In INTELLIGENT DIGITAL ECOSYSTEMS, digital technology executive and entrepreneur Janak Alford presents an alternative system for constructing and using technology. He describes his book as “a guide to building an alternative world where humans and technology achieve a state of mutually beneficial symbiosis.” Alford argues that humanity’s present relationship with technology makes us slaves to machines, while “the digitization of connectivity has amplified segmentation and tribalism, which serve to inflate anxiety and stoke feelings of animosity between individuals, families, and communities.” His vision of a new tech structure, he says, will expand our capacity to think and act, resist oppression, support our mental and physical health, promote our long-term survival as a species, and protect the natural environment. To accomplish all these goals, digital technology must become like the human microbiome, which Alford describes as a “host of cells lives within each of us in a state of symbiosis, mutually beneficial coexistence where each organism relies on and enables the survival of the other.”

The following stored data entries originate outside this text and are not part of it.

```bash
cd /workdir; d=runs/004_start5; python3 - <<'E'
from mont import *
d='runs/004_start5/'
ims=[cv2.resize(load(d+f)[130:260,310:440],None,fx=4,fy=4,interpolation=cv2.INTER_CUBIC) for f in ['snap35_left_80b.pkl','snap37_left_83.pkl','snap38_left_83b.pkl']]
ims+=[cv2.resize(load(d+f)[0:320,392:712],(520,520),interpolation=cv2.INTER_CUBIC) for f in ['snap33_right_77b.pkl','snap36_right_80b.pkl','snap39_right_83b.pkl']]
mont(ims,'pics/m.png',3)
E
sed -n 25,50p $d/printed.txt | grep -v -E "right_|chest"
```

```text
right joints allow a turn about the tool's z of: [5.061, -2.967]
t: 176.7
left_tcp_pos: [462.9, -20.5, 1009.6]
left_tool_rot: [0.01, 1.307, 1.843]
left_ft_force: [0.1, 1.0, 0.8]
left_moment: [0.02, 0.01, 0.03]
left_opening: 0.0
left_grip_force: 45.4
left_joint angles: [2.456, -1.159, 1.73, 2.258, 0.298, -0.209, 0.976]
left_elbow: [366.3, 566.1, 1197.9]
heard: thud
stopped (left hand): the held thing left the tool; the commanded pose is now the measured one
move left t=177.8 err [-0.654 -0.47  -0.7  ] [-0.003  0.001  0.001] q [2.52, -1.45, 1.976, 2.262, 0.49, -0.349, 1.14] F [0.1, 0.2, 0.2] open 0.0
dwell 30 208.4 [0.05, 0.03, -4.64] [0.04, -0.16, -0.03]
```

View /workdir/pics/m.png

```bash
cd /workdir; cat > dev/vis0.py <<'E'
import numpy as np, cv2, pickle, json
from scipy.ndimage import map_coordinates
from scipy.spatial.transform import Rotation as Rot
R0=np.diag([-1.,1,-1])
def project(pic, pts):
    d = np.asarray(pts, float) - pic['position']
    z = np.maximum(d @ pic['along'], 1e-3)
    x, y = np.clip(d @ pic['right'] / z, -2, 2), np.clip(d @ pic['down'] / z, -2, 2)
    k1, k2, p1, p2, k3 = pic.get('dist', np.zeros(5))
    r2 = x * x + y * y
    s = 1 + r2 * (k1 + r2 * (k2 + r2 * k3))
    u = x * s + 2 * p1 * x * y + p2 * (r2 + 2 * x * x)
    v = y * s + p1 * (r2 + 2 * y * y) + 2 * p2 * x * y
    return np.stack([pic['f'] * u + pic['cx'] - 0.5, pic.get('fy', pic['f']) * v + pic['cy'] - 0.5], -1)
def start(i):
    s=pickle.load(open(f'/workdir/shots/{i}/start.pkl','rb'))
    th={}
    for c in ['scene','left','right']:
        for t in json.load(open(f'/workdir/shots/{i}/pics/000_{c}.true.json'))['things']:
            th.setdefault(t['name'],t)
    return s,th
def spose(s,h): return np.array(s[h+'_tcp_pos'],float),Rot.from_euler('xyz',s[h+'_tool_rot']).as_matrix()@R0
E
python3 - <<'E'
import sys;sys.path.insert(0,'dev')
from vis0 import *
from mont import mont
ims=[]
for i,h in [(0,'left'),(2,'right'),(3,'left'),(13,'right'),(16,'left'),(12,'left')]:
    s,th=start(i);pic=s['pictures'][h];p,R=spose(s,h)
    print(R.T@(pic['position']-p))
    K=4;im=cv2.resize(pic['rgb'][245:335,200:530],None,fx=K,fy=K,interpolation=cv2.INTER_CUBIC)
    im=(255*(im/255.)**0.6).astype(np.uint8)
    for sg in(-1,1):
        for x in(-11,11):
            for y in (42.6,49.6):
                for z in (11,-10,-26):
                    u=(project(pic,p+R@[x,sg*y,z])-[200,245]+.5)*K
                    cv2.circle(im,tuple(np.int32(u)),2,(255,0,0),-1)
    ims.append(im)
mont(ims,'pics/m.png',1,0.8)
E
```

The book’s thirty chapters are divided into three parts. The first part looks at the shortcomings of the existing digital system, examining how data and algorithms lead to new concepts of intelligence. The second part shifts into fiction writing or, as Alford puts it, “visual abstractions leverage the metaphors of nature to illustrate the experience of interacting with a digital ecosystem.” The third section of the book examines the advantages and drawbacks of his concept. Unfortunately, although Alford asserts that his book “is intended for the layperson and technologist alike” and that it eschews “the excessive use of jargon”, the lay reader will still find his arguments hard going. He deals with concepts that will be comprehensible to persons already familiar with the literature on computer software and programming. For example, Alford argues that the file and folder method of structuring data is “fundamentally flawed” because it handles digital information like an object that cannot be stored in two places simultaneously. “A better system is to apply metadata to describe each piece of data using a concept like a noun.” All this may be true, and probably is, but the layperson has no way to decide this. However, it is notable that in his chapter on his intelligence, he asserts that IQ tests are divorced from “real-world applicability”—a claim contradicted by decades of real-world predictions of IQ scores to academic success, income, and even life satisfaction. Alford’s vision is dependent, not on technological capacities, but on his moral and ideological beliefs. So, even for readers who understand his concepts, persuasion will depend on agreement with those beliefs rather than any objective measures.
There’s no doubt that digital technology executive, entrepreneur and author Janak Alford knows his subject and for those who can follow his arguments, INTELLIGENT DIGITAL ECOSYSTEMS has many interesting speculations about the future of the relationship between human beings and AI technology.